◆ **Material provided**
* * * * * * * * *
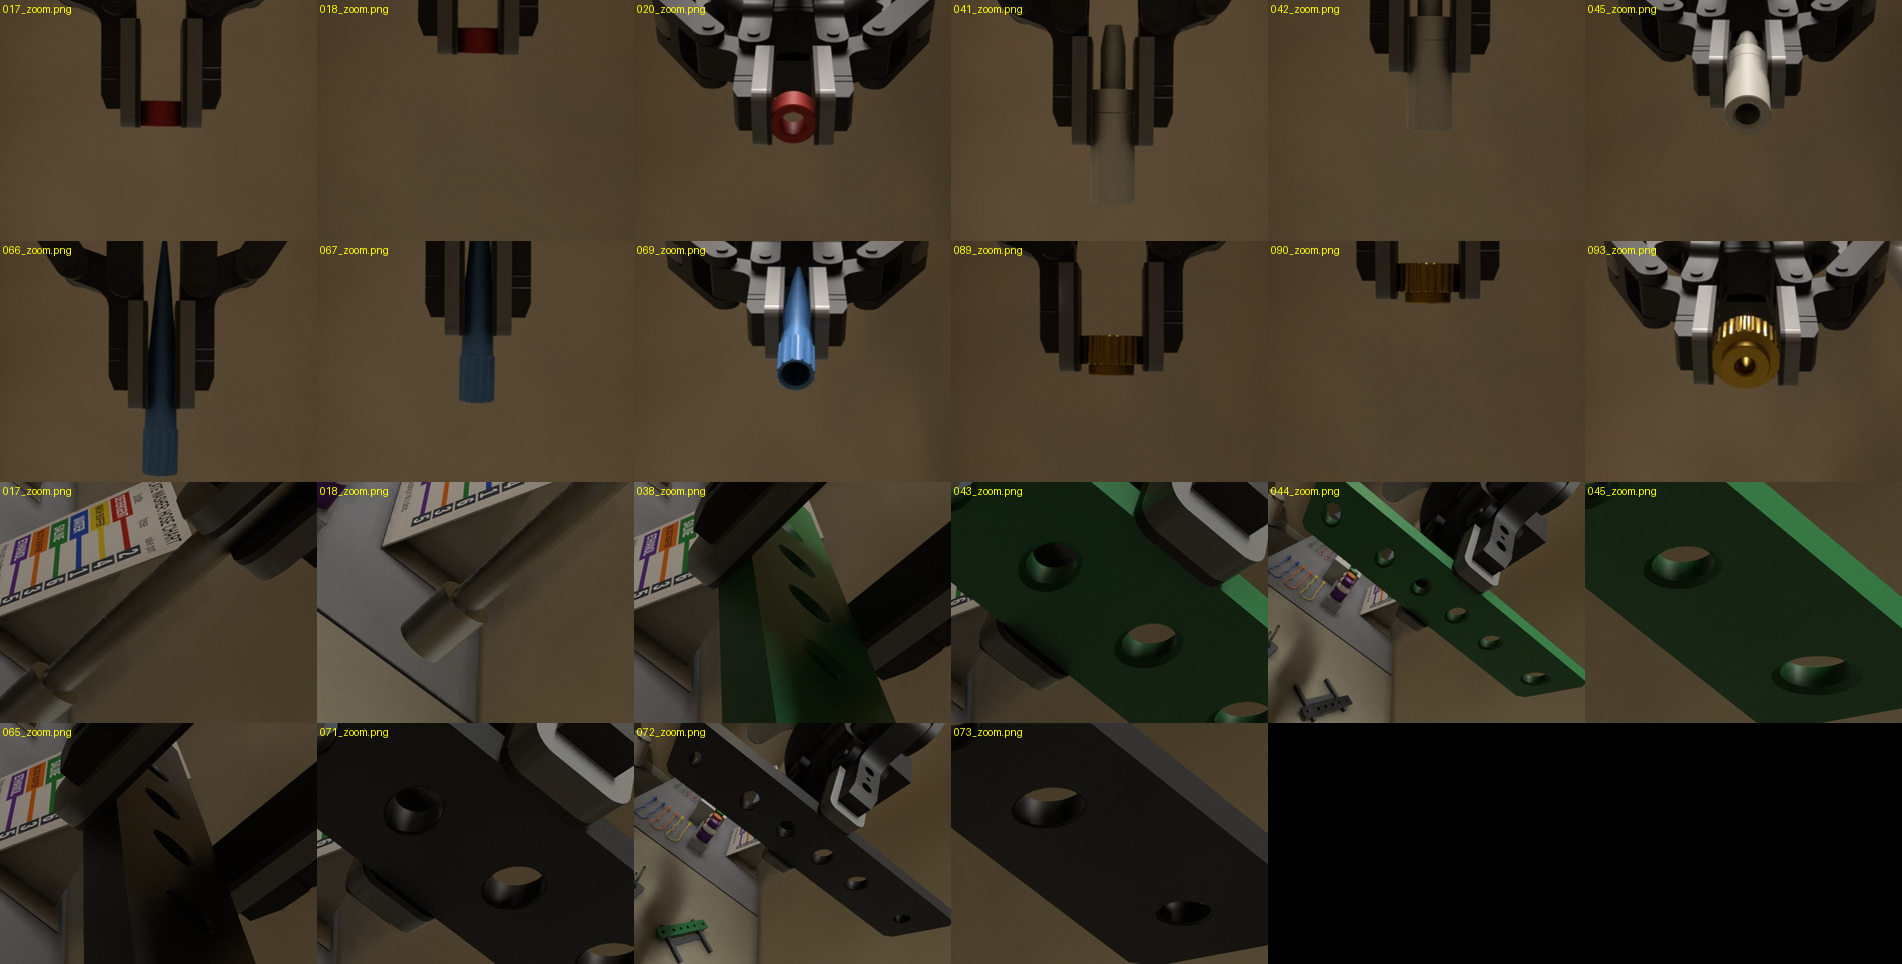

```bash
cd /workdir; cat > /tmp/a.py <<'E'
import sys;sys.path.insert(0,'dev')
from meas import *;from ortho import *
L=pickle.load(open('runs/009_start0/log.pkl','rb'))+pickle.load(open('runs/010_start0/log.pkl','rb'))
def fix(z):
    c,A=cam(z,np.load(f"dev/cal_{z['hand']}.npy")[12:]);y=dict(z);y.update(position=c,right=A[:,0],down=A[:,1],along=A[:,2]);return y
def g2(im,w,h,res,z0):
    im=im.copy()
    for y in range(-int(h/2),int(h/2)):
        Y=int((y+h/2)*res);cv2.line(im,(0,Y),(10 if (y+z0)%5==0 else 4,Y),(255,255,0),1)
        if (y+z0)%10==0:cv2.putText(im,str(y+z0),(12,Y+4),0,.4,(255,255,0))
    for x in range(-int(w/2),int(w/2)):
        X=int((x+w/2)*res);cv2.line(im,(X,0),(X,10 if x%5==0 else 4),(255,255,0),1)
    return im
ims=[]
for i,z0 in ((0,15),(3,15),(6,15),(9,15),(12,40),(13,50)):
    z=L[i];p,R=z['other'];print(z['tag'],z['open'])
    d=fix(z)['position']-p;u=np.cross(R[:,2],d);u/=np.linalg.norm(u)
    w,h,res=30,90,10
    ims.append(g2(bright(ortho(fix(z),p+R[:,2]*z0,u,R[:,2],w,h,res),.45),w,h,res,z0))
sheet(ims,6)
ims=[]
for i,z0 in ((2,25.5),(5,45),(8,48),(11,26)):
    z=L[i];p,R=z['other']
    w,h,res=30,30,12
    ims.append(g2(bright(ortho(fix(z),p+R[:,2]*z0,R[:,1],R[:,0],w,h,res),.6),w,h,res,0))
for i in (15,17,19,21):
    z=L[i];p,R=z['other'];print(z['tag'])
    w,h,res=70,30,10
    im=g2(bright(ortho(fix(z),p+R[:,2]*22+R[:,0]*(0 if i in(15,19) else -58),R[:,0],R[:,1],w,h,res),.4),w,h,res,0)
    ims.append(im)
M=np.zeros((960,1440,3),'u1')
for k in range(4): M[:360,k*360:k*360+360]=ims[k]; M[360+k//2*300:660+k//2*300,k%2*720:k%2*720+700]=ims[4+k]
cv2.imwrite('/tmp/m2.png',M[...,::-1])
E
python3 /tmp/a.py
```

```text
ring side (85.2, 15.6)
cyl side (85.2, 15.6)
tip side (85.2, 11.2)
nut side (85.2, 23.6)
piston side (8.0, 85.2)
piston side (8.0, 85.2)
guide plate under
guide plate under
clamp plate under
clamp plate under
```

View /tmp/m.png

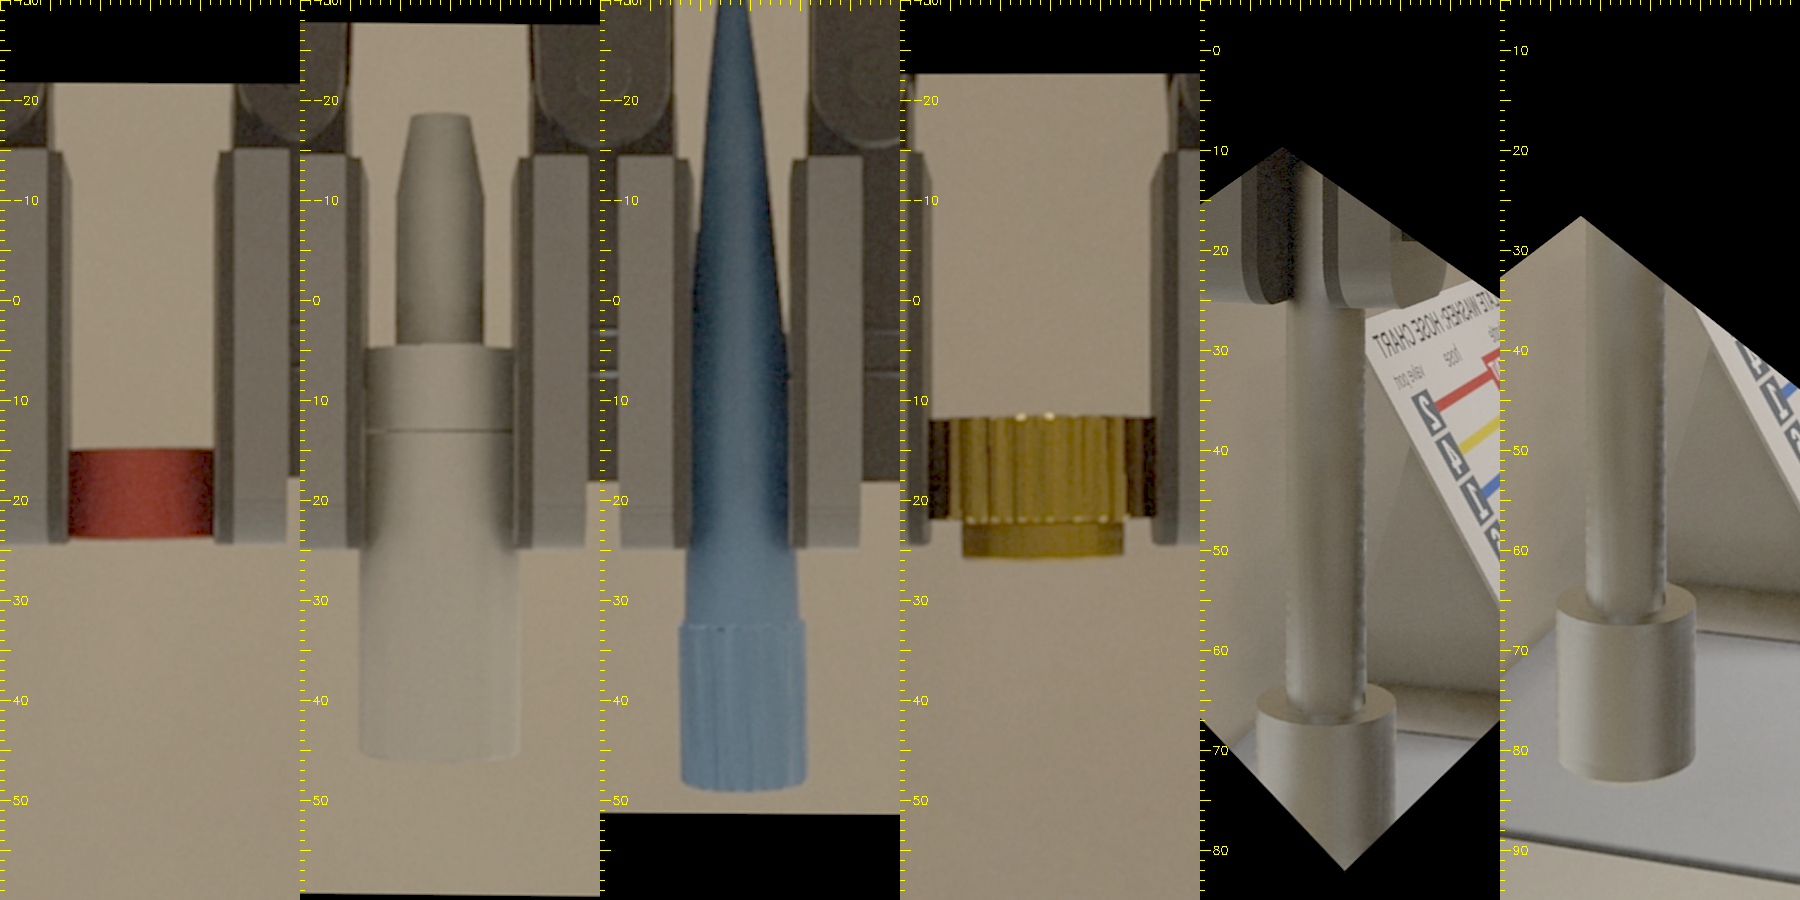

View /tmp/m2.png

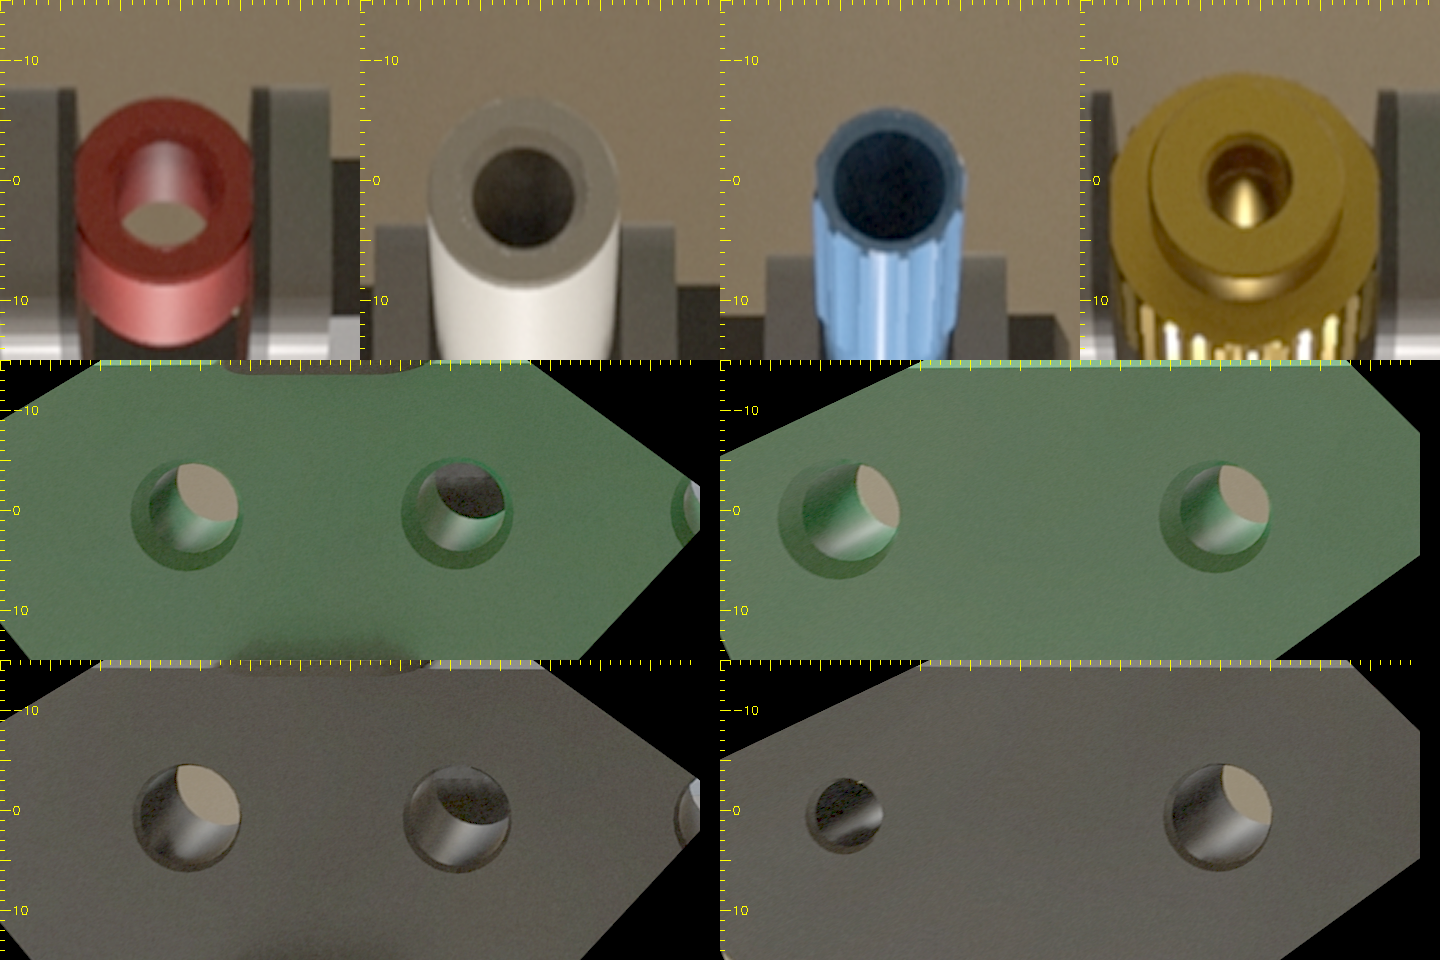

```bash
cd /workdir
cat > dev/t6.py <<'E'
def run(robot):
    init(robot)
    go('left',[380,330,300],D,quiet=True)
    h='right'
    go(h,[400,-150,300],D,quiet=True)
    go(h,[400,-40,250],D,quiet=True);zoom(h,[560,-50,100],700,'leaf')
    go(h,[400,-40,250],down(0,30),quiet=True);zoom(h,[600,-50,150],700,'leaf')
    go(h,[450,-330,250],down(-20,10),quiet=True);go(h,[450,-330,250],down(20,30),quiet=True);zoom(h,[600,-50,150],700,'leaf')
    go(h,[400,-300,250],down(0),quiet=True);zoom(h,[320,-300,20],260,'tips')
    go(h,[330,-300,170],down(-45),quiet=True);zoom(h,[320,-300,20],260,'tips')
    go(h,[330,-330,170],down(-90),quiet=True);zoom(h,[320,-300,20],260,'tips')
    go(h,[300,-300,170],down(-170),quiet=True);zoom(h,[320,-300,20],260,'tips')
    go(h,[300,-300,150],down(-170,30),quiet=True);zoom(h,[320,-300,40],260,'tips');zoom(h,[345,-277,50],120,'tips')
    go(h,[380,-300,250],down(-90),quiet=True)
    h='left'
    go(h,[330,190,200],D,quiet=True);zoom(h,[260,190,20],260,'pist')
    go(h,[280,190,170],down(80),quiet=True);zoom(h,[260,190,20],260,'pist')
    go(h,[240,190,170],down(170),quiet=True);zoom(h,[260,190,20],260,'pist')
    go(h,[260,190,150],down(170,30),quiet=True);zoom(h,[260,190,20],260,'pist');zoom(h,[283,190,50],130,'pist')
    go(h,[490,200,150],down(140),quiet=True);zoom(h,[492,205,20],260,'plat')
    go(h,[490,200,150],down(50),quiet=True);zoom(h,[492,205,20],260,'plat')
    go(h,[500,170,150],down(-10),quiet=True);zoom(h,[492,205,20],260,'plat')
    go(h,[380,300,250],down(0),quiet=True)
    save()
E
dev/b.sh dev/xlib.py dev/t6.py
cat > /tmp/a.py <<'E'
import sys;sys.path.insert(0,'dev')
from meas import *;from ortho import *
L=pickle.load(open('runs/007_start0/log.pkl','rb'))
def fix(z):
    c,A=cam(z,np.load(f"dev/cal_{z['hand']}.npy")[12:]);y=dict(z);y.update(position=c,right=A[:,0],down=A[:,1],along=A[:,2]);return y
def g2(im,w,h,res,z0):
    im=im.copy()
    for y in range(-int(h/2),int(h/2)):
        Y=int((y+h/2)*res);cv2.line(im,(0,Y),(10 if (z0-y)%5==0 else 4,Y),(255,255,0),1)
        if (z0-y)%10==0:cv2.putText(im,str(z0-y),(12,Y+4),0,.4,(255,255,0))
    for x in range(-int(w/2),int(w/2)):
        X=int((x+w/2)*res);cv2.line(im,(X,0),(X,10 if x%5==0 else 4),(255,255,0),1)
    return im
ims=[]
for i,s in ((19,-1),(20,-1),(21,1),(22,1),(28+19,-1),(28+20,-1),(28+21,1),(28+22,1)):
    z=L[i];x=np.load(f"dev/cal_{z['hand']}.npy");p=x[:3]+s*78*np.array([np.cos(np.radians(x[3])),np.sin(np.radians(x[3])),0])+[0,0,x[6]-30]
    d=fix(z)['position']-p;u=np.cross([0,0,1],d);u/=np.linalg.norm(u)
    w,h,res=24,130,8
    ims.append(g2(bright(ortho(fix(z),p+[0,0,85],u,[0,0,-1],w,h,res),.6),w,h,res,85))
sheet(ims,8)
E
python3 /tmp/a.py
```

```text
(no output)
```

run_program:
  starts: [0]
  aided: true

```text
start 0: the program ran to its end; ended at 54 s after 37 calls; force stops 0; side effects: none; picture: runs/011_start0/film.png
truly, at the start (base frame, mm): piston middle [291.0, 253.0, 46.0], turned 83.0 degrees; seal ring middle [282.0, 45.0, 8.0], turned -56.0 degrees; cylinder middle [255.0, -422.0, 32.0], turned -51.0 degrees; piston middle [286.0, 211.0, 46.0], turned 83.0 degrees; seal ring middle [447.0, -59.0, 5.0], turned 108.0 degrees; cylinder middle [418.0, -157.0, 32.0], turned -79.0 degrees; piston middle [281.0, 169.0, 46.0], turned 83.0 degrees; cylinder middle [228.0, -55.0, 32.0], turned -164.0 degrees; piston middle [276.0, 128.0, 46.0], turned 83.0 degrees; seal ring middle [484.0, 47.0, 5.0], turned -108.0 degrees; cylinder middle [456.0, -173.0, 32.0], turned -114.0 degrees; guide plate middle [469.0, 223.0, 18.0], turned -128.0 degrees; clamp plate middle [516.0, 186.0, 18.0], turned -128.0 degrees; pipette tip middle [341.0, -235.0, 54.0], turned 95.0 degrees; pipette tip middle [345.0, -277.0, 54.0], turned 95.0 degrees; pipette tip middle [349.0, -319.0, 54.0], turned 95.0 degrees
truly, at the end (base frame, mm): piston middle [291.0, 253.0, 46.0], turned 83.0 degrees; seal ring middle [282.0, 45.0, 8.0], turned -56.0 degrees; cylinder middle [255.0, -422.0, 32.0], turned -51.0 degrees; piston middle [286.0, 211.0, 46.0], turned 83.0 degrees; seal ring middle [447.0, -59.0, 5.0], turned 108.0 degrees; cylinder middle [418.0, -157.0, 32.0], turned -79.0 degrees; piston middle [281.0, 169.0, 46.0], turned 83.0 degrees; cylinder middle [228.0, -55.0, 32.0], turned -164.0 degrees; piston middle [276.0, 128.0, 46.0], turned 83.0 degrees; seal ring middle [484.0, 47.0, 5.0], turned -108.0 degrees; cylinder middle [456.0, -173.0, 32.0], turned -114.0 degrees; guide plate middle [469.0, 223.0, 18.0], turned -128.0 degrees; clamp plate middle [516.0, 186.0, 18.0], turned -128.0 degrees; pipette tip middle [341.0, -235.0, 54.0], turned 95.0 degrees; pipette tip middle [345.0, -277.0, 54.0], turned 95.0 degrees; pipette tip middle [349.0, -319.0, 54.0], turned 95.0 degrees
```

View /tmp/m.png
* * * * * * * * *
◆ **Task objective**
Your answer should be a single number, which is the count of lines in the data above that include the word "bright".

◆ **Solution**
4